Fátima, 12 out 2018 (Ecclesia) – O bispo da diocese japonesa de Hiroxima, D. Alexis Shirahama, elogiou hoje na Cova da Iria a atenção que o Papa Francisco e o Santuário de Fátima têm dedicado à Igreja Católica na Ásia.

Para este responsável, gestos como o convite para presidir à peregrinação internacional de 12 e 13 de outubro, que lhe foi dirigido pelo cardeal D. António Marto, são “muito importantes”, sobretudo para uma “pequena Igreja” como a japonesa

O prelado nipónico saudou ainda a intenção manifestada pelo Papa de visitar o Japão, em 2019, e a aproximação entre o regime chinês e o Vaticano.

“É muito importante também para nós, porque a Igreja Católica na China é uma comunidade muito grande”, precisou.

D. Alexis Shirahama refere também a importância da encíclica ‘Laudato si’, do Papa Francisco, com a sua mensagem de defesa da natureza, explicando que teve um grande impacto na Ásia e ajudou a promover a “colaboração” com a sociedade neste campo.

Uma eventual viagem do Papa ao Japão, em 2019, seria a primeira de um pontífice desde 1981, quando João Paulo II visitou o país, e a segunda na história.

Para o bispo de Hiroxima, as marcas deixadas pela II Guerra Mundial e o bombardeamento atómico na cidade geraram a consciência da necessidade de oração e ação pela paz; a Sé de Hiroxima é a Catedral Memorial da Paz Mundial e alberga um museu que evoca a II Guerra Mundial.

A Diocese de Hiroxima tem consciência que deve rezar e trabalhar pela paz no mundo. A mensagem de Fátima, de Nossa Senhora de Fátima, pede orações pela paz no mundo, durante a I Guerra Mundial. Como bispo de Hiroxima, com todos os fiéis, com os leigos, queremos rezar juntos com as pessoas de Fátima, com as pessoas de todo o mundo pela paz”.

D. Alexis Shirahama preside à Peregrinação Internacional Aniversária de outubro, que hoje se inicia, trazendo consigo os registos de mais de 100 mil terços pela paz que se rezaram na sua diocese, desde o Centenário das Aparições.

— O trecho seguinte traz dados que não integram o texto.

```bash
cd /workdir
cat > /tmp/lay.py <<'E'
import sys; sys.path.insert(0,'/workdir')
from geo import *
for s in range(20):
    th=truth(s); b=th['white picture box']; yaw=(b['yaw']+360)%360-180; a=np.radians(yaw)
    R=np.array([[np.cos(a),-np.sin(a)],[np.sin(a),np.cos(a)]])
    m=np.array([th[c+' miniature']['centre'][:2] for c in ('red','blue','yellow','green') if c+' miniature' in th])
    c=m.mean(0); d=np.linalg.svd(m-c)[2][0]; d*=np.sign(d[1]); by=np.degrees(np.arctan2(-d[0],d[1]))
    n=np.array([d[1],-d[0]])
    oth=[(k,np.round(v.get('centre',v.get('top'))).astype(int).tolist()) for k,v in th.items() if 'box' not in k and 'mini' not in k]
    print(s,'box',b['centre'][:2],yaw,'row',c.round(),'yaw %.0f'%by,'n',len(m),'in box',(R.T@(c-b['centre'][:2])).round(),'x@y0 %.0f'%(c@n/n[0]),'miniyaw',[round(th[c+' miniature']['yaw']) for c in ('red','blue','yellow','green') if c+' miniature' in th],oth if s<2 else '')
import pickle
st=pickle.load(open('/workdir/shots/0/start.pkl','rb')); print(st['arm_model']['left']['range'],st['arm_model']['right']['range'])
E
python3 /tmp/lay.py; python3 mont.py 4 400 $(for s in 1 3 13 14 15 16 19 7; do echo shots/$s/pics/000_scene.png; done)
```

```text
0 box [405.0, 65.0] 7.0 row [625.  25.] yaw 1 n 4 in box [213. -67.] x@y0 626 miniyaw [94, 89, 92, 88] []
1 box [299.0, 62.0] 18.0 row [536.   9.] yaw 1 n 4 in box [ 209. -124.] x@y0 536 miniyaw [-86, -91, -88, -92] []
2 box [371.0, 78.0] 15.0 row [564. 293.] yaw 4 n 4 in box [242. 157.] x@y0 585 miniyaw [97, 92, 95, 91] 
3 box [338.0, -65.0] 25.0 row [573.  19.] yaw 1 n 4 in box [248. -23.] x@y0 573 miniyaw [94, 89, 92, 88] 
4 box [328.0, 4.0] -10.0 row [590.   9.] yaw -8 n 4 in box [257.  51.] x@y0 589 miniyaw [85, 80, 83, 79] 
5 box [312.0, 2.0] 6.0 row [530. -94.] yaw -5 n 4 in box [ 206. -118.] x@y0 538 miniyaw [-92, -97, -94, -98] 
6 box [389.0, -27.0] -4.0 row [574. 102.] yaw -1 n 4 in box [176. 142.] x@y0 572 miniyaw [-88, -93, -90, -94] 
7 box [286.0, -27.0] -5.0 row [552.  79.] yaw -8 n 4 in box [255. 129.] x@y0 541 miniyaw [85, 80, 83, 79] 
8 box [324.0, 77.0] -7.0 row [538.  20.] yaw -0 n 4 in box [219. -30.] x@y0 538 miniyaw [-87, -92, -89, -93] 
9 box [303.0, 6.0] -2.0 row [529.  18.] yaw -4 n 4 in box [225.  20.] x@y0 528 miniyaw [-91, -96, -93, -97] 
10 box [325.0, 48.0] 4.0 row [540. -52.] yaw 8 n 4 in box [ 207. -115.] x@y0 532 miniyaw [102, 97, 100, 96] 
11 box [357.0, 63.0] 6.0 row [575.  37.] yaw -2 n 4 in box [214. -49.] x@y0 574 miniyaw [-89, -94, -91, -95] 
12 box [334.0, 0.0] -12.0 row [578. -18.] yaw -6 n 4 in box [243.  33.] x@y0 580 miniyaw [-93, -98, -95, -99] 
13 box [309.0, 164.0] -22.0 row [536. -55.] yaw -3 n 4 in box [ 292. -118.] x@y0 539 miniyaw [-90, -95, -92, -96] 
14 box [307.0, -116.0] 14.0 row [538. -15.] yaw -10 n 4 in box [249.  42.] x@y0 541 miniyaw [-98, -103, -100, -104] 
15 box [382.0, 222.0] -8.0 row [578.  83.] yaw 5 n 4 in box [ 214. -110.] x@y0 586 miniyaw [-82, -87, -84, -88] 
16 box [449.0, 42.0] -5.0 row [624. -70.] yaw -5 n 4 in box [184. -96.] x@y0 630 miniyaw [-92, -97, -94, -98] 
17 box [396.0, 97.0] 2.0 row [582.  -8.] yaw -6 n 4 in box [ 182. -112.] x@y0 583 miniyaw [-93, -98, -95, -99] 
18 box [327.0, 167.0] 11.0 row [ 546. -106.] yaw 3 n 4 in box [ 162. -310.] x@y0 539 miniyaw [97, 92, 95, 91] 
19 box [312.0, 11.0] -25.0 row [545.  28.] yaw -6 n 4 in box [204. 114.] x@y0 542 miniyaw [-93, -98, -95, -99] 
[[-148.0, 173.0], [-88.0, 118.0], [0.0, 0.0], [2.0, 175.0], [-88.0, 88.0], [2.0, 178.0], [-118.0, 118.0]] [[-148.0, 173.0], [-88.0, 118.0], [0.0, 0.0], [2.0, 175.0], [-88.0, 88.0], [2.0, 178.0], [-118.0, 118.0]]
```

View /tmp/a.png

O bispo japonês mostrou-se “muito feliz” por estar em Fátima, que visita pela primeira vez, confessando-se “muito devoto mariano”.

O responsável recorda, por outro lado, a ligação histórica do Catolicismo português ao Japão.

Os portugueses levaram o Cristianismo ao Japão e estou muito reconhecido aos missionários portugueses”.

Após a expulsão dos missionários portugueses em 1639, o Cristianismo nipónico entrou numa vivência de clandestinidade que se prolongou até à reabertura do império ao Ocidente, na segunda metade do século XIX.

O Santuário de Fátima vai prosseguir em 2019 a sua atenção particular pelas comunidades católicas na Ásia depois de, neste ano, ter convidado para presidir às peregrinações de maio e outubro, respetivamente, o bispo emérito de Hong Kong e o bispo de Hiroxima.

Em setembro, o cardeal D. António Marto anunciou, ao receber a embaixadora das Filipinas em Portugal, que, em maio do próximo ano, a peregrinação internacional vai ser presidida pelo arcebispo de Manila e, em outubro de 2019, pelo arcebispo de Seul.

O Santuário explica os convites com o aumento que se tem verificado, nos últimos anos, do número de peregrinos provenientes da Ásia; só em 2017 passaram pela Cova da Iria cerca de 35 mil peregrinos asiáticos, provenientes de países mais tradicionais como a Coreia do Sul, a Indonésia, e as Filipinas, mas também de novos territórios como a China ou o Vietname.